Centro-Dia só existe em Campina



A ajuda ofertada às famílias através do Centro-Dia – Serviço Especializado de Assistência Social inaugurado em Campina Grande no dia 29 de novembro de 2017, limita-se às crianças vítimas do zika vírus somente no município. O projeto do Governo Federal tem o intuito de oferecer às famílias, que tenham crianças com esta condição, prestações de serviço como cestas básicas, enxovais, aluguel social, vagas em creches da rede municipal, psicólogos, cuidadores, entre outros auxílios.

Localizado na Rua Joaquim Caroca, 175, no bairro Conjunto dos Professores, o local tem capacidade de atendimento de até 150 crianças. Atualmente ele atende menos que a capacidade. No entanto, segundo a Secretaria Estadual de Saúde, a Paraíba conta hoje com 203 casos da doença.

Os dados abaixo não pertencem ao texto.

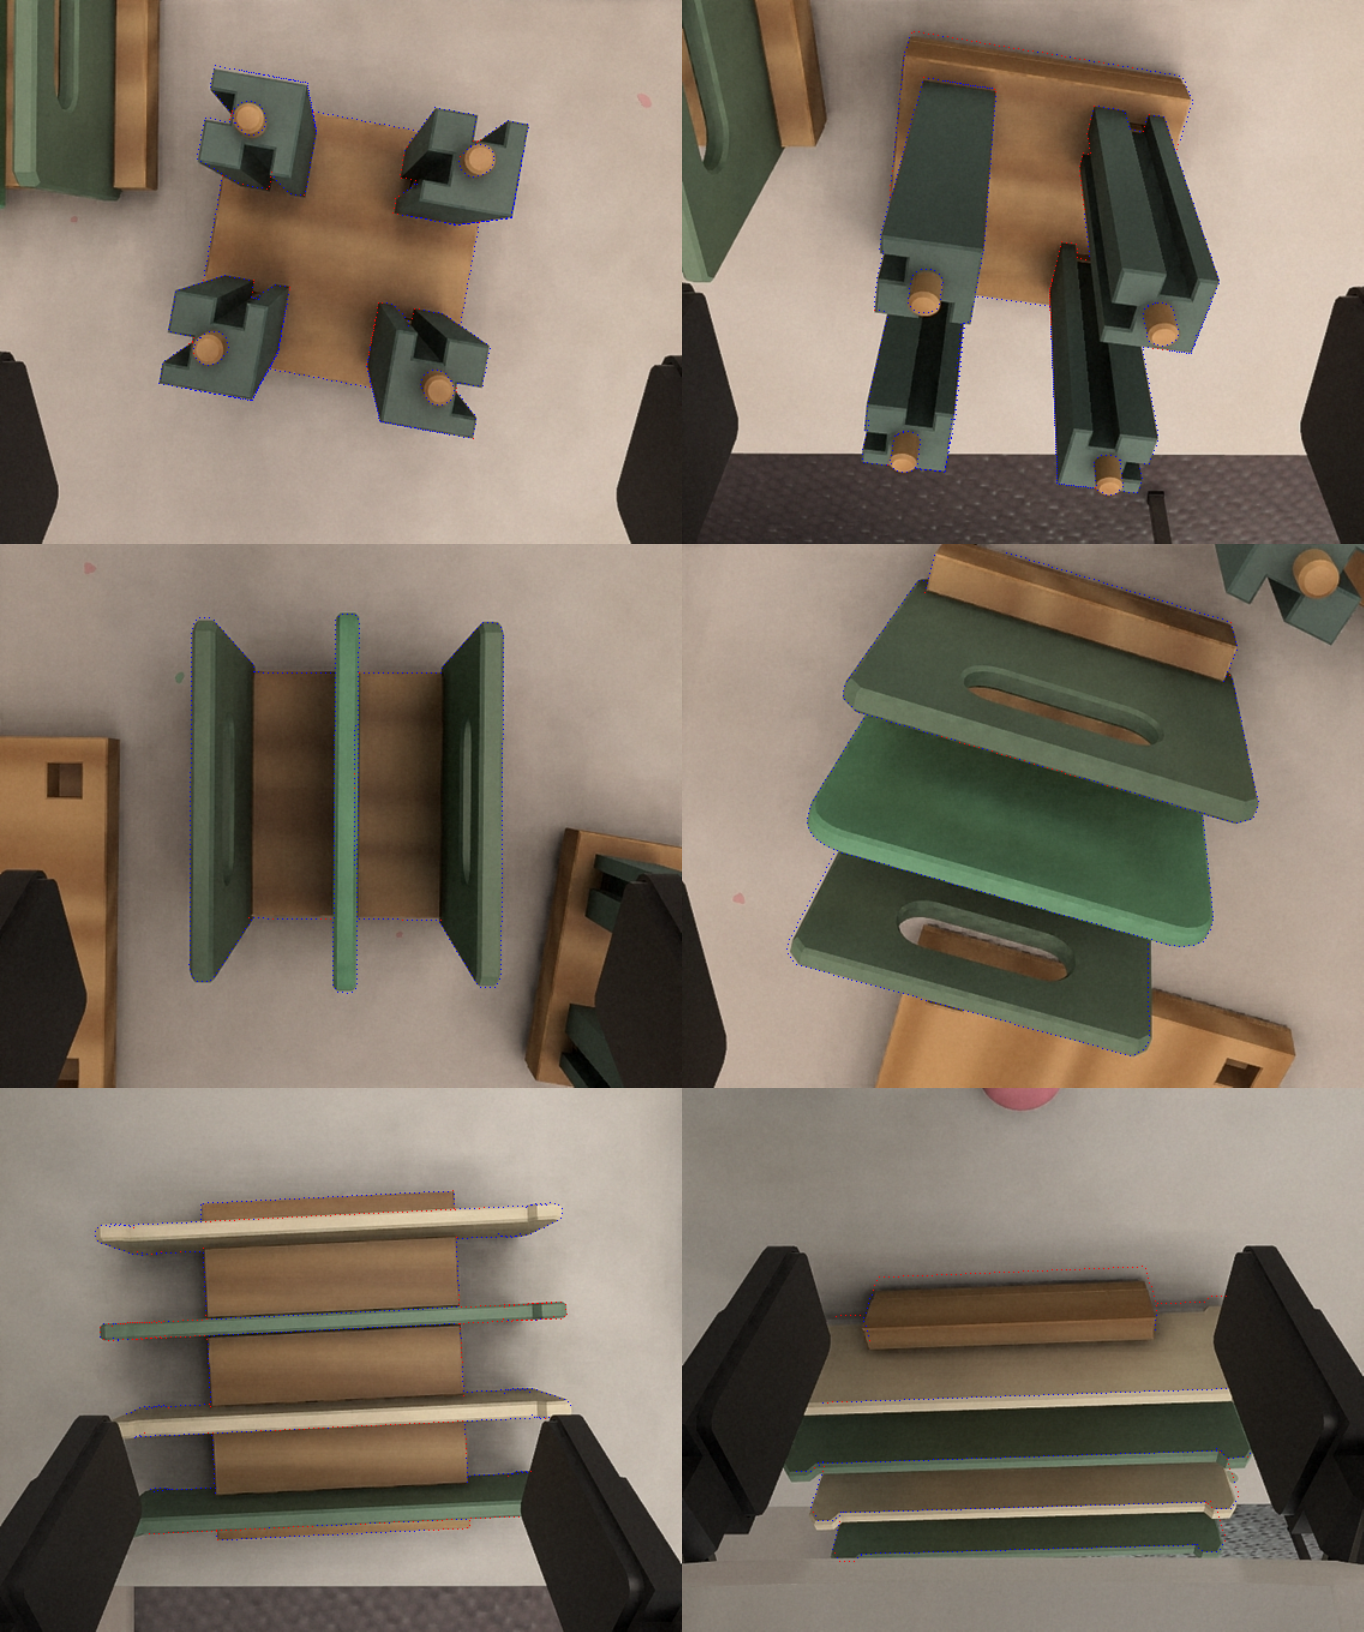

No Brasil, de acordo com o Ministério de Desenvolvimento Social, existem sete centros localizados em Campina Grande (PB), Salvador (BA), São Luís (MA), Campo Grande (MS), Arapiraca (AL), Teresina (PI) e Cuibá (MT). “Está previsto que ainda esse ano mais um centro seja criado em João Pessoa. Ano passado fui a Brasília e recebi o treinamento que consistia em aprender a constituir uma rede para receber crianças com deficiência, mais precisamente a microcefalia, que naquela época era uma questão emblemática e necessitava de acolhimento. Então o sentido da casa, no primeiro momento, era acolher a criança e dar cuidados a ela, mas quando retornamos, que criamos o instrumental vimos que não era só uma criança, um vírus e uma mãe, era uma família”, explica Leila Nóbrega, coordenadora do Centro-Dia em Campina Grande.

Michele Bezerra, natural de João Pessoa e mãe de Rian, comenta que já esperou tanto por alguma ajuda na Capital que nem acredita mais nas promessas do Governo. “Vieram aqui no Ipesq e realmente disseram que ia ser inaugurado esse centro em João Pessoa, mas eu prefiro não alimentar nenhuma esperança”, diz.

Para ter acesso aos serviços do Centro-Dia, as famílias precisam se habilitar nos Centros Especializados em Reabilitação (CERs). O espaço dispõe de salas amplas, quartos, berçário, cozinha, quintal com piscina, além de uma equipe de 10 cuidadores, cozinheira, psicólogo e assistente social. “Atraímos as famílias e tentamos ajudá-las a conhecer seus direitos e conseguir sanar necessidades. Trabalhamos com acolhimento, educação, socialização e inclusão cidadã”, explica a coordenadora.